Anyway, Jack Chick is apparently a KJV-onlyite, and in his KJV page he made a reference to the new Conservapedia Bible. I'd heard of Conservapedia before but never looked at it. So I found the pages on Conservapedia. The most egregious mistranslation I found (granted I was looking for it because I know the passage) was the rewording of Acts 2.44 from 'And all who believed were together and had all things in common.' to the risible, 'Everyone who believed was together and shared values, faith, and the truth.' The context clearly shows it to be possessions; read the verses following.
On the Colbert Report show the founder of Conservapedia commented that the bulk of Jesus' parables were about the free-market. After looking around on the site, I'm not sure if it is the view of actual conservatives or parodying conservative view. (Sometime the two are very close.) But after seeing the Colbert Report interview I think it is actual conservatives.
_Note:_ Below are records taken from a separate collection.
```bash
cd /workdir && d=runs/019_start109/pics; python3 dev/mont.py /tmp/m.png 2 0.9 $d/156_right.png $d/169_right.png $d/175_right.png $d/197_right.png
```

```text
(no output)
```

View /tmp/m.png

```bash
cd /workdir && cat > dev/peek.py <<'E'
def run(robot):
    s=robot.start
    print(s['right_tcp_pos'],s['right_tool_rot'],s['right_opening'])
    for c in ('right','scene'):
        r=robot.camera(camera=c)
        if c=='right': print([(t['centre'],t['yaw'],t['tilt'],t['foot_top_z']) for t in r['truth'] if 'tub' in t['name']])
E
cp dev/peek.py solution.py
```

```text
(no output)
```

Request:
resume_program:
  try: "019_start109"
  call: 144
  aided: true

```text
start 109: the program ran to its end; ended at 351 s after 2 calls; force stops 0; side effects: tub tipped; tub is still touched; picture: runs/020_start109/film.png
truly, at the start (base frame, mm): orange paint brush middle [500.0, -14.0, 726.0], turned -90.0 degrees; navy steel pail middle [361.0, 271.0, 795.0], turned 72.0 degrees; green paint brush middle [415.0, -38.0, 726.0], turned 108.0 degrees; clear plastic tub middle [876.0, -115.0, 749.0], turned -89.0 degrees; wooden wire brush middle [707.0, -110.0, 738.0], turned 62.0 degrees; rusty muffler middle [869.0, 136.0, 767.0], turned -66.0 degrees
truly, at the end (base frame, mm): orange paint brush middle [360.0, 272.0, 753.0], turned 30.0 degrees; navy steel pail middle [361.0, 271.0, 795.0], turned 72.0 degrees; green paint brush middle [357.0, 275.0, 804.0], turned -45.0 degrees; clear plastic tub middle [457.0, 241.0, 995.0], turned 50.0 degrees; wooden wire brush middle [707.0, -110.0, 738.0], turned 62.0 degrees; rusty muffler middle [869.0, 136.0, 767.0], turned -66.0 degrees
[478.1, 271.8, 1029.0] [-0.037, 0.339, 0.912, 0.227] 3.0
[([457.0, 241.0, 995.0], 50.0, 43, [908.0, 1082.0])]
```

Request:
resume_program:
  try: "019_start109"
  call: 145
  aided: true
So go read the pages on the 'Conservative Bible'; there is so much self-evidently wrong there it's unprofitable to discuss it all. A few things, however, jumped out at me: first, wouldn't a 'conservative Bible' conserve what went before it, shouldn't it republish (or just make minor corrections) to the KJV or Geneva or Wyclif Bible? The translation claims to be a thought-for-thought translation making principle 4 intriguing as it concerns utilizing new conservative words. (See also footnote 4) God lisped to us in Hebrew and Greek but fully reveals himself in doubleplusgood americanconservativenewspeak. Well perhaps on the basis of Proverbs 26.4 I shouldn't spend more time on this.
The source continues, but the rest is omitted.